Understanding Synthetic Monitoring

Many businesses use web applications, mobile applications, and APIs to cater to online customers’ needs. When the applications are working correctly, the customer experience is excellent, and the traffic usually flows. However, you have to do a monitoring check to ensure that the site is available, working correctly, and responding quickly. That is where synthetic monitoring comes in.

Synthetic monitoring monitors your applications, website, or server by simulating the user’s requests. When you are doing synthetic monitoring, you create behavioral scripts that simulate the path a user of the website would take. In simple words, synthetic monitoring is a method of understanding your user’s experience on your application, web, or server by predicting their behavior.

Synthetic monitoring gives you information regarding the performance and uptime of important business transactions, which are the most common navigation paths in the application. So, it helps t alert you about performance problems or outages with your application. In addition to that, when you have little or no traffic to your site, it helps you examine user behavior, judge the performance, and initiate the right changes to enhance the user’s experience.

Synthetic Monitoring Website Header Image

IMAGE: UNSPLASH

How Synthetic Monitoring Works

Using a simulated transaction by a robot user, synthetic monitoring issues automated commands to your site in a similar way the real user might do.
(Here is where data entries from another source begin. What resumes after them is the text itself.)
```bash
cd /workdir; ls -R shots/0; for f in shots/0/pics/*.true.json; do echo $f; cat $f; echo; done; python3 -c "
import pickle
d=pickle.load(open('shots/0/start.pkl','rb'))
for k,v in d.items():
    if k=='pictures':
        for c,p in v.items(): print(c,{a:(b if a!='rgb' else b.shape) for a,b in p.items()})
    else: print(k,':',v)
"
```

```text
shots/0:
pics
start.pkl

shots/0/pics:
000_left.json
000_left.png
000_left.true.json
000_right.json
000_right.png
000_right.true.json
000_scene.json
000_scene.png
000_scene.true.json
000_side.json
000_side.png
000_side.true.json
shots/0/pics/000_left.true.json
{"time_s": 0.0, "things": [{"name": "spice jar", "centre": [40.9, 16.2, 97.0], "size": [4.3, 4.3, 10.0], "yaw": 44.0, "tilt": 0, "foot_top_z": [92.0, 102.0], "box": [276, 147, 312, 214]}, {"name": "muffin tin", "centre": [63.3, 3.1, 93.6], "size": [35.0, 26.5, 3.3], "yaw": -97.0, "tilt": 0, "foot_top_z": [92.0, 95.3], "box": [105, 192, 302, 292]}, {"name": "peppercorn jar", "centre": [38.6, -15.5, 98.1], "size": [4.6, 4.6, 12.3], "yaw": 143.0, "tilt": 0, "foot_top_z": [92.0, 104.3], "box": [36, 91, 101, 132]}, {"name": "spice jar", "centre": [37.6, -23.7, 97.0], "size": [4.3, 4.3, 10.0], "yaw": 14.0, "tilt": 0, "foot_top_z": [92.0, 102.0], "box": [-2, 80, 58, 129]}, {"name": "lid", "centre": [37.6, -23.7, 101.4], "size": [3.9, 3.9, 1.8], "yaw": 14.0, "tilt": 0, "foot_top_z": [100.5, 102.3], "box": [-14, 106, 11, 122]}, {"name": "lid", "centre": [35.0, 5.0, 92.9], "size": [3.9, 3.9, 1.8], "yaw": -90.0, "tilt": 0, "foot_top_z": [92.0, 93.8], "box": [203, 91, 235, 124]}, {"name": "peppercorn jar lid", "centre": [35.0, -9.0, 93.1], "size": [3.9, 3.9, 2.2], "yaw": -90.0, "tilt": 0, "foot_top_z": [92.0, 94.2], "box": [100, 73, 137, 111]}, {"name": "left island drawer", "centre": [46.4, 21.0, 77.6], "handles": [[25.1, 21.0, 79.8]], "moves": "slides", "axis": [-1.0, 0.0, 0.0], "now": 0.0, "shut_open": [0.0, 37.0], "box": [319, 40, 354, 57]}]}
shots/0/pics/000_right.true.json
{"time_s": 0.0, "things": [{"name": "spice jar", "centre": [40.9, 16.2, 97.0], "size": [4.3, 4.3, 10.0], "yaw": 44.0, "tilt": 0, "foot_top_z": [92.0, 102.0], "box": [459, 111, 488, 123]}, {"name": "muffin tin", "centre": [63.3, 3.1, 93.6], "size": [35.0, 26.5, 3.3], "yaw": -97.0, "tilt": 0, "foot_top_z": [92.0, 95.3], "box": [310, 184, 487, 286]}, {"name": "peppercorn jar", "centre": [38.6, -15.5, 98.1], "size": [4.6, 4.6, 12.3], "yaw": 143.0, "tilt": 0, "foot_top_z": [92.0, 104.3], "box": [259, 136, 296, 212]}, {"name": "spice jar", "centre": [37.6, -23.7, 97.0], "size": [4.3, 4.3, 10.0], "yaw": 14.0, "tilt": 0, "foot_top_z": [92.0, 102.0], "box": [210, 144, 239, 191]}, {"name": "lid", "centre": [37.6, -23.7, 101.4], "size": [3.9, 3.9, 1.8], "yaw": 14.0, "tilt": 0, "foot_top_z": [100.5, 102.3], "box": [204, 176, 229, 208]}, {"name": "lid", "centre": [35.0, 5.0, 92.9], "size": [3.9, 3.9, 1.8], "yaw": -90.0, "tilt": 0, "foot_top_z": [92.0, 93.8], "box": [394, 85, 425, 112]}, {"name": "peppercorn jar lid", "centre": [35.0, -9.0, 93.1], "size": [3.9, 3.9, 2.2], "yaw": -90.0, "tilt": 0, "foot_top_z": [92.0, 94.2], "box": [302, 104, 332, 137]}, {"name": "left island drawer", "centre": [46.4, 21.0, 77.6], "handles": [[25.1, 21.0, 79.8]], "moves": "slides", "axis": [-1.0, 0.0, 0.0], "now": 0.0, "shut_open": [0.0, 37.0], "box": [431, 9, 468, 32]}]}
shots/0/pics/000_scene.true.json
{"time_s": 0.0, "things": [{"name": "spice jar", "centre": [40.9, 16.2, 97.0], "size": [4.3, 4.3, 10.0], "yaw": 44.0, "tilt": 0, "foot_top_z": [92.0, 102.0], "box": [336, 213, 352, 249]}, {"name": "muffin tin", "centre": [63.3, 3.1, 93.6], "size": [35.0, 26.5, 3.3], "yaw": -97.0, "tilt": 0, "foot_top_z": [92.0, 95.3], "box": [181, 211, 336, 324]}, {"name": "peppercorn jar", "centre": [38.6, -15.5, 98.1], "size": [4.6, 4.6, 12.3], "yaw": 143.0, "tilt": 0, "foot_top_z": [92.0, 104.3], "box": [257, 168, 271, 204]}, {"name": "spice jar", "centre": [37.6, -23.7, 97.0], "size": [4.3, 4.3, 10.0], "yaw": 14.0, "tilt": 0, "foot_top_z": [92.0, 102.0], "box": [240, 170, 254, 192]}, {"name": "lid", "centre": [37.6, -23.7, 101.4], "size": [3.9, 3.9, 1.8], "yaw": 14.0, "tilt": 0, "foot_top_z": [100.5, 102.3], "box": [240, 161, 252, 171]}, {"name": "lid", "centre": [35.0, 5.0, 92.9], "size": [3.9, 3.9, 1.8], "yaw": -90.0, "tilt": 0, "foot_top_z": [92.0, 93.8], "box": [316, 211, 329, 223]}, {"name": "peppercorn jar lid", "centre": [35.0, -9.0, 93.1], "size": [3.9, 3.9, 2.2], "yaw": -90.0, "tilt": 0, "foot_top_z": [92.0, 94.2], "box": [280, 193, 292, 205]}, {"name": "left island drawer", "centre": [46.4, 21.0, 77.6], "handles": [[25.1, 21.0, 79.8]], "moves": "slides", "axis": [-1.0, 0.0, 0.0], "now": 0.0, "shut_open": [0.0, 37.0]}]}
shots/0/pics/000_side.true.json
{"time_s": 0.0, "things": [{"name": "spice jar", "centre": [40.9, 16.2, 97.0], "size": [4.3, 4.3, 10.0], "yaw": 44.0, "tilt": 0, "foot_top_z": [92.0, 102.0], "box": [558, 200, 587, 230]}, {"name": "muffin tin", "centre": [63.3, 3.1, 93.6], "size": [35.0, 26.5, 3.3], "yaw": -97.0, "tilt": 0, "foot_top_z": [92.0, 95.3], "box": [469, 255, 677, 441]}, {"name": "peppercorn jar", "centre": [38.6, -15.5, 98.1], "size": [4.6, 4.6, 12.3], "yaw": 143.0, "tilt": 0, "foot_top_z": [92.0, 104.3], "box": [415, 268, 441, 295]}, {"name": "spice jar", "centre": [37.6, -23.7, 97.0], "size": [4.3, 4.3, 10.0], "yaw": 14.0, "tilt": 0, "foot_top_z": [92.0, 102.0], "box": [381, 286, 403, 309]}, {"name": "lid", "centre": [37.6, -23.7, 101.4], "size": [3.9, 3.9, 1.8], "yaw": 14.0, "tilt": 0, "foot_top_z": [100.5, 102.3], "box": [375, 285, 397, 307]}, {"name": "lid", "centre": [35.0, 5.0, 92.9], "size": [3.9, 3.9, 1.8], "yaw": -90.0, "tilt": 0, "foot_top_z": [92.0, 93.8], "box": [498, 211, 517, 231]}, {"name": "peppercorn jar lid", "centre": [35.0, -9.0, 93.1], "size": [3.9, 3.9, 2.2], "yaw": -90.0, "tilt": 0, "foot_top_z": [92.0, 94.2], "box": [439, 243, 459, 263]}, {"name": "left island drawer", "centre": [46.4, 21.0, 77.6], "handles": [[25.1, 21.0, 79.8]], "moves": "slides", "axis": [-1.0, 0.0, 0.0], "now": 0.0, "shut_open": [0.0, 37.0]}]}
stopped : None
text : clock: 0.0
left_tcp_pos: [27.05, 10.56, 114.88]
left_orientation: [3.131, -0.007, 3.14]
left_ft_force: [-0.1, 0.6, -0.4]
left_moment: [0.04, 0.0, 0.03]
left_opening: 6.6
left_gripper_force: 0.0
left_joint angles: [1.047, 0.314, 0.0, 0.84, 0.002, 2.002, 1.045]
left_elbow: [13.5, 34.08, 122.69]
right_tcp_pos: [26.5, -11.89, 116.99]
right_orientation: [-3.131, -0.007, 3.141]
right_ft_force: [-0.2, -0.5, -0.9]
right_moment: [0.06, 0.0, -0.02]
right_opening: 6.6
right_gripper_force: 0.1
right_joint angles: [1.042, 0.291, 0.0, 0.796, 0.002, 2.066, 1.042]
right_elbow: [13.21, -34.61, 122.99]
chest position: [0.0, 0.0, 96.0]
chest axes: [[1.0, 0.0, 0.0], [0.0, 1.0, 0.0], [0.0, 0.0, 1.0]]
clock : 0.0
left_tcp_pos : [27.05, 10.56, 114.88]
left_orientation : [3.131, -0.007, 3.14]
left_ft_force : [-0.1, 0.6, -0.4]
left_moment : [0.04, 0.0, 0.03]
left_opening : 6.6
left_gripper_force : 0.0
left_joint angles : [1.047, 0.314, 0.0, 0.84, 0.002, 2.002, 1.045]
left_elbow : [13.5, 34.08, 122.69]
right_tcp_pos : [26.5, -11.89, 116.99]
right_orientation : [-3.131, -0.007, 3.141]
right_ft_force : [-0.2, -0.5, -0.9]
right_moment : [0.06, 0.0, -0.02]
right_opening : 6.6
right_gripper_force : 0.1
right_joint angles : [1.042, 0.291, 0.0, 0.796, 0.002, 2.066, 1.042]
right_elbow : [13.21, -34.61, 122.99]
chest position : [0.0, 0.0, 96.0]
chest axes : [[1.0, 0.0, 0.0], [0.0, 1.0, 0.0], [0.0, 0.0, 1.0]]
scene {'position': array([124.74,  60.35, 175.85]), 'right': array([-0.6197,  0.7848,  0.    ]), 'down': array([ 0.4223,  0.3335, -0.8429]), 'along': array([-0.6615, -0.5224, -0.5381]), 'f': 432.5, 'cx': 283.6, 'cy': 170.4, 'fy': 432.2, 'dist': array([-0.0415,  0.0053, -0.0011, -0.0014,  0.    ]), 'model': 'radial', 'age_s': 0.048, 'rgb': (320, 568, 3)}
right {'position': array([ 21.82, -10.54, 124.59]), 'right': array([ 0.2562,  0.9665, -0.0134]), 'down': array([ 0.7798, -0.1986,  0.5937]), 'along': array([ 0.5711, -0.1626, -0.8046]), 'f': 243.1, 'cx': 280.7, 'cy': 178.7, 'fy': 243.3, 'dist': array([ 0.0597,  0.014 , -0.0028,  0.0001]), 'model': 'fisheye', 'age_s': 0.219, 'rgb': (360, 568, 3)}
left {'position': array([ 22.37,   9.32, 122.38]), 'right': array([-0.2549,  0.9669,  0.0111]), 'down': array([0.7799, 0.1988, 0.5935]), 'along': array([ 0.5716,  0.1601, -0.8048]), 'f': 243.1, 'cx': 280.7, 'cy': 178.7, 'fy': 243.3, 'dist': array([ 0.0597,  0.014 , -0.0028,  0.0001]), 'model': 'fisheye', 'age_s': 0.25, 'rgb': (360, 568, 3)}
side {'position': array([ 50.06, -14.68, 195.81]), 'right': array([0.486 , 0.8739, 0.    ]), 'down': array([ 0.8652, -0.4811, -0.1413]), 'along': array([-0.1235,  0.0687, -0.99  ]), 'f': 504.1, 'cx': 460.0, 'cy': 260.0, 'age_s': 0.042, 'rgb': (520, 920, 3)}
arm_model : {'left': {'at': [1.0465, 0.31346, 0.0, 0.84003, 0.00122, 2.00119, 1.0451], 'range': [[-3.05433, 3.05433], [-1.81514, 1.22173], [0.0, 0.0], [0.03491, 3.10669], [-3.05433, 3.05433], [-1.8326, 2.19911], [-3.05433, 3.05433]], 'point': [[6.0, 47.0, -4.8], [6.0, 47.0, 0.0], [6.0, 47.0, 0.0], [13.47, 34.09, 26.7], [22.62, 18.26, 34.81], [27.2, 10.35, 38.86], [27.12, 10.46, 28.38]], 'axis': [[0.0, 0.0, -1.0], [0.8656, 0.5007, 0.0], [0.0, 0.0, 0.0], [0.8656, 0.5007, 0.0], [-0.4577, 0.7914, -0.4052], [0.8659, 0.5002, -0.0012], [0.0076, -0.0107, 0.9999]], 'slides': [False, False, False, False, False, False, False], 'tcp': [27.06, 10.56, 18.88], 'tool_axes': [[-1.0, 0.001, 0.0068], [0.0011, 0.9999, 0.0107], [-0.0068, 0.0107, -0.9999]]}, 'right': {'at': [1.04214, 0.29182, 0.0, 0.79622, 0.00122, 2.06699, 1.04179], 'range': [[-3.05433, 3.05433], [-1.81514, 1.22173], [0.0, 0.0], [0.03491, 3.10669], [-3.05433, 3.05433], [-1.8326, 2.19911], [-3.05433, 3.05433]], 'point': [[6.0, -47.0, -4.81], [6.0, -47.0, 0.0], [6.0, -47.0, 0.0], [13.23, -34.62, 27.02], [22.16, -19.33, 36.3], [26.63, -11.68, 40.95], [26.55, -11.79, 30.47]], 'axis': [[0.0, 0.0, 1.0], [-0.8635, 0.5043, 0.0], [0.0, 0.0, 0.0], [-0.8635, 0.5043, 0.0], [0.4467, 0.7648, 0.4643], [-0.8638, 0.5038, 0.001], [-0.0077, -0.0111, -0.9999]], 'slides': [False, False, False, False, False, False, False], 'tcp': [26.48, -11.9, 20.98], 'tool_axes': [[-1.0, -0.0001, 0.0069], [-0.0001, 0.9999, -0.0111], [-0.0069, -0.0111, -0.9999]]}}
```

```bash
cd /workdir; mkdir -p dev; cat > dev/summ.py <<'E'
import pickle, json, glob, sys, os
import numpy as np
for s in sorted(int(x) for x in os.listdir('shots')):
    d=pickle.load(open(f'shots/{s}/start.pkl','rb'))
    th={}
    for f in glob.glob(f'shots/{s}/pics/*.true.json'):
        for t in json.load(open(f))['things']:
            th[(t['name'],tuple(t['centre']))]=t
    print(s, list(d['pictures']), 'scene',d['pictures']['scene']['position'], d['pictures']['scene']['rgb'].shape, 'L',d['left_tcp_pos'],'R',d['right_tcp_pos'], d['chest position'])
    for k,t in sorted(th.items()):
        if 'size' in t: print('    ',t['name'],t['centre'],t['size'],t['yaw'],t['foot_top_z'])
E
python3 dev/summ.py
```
There are two ways in which synthetic monitoring can be useful:

Inside the firewall: you can use synthetic monitoring inside the data sender to test if all the machines are correctly running as expected.

Outside the firewall: you can use synthetic monitoring outside the firewall to test your website’s availability and performance from the user’s perspective.

The tester runs the monitoring tools (testing scripts and server calls) at a set and regular intervals, for instance, like every 20minutes sent from an individual client browser, used for monitoring at the moment. Or they can also use the commands from different browsers at several server locations to test the availability and performance of the application from a global perspective. The monitoring activity simulates a browser or runs like an actual browser.

Synthetic monitoring simulates the user’s clickstream like standard navigation, cart transactions in e-commerce websites, form submissions, or online gaming in online sites. Through that, you get to monitor your server and application performance around the clock, including when there is low user engagement. You can run it on a  private test environment when doing regular offline maintenance or before you launch new features to the application. That helps you identify the real problems before your user encounters them. During the monitoring time, it determines:

  • If your application or server is up.
  • When your server is down.
  • If the transactions are correctly working.
  • The speed at which the site is loading-if fast or slow.
  • The cost-effectiveness of the performance.
  • If there is any issue with the server and where it is.
  • Problems caused by third-party scripts.

Conclusion

Performance testing is critical for every application. Browser simulation is a quick process and takes up little resources but helps you identify your app’s responsiveness and performance. If you want to keep a properly working software, synthetic monitoring is suitable. It enables you to identify and fix performance hiccups, such as slow-loading pages that could negatively impact your application’s user experience.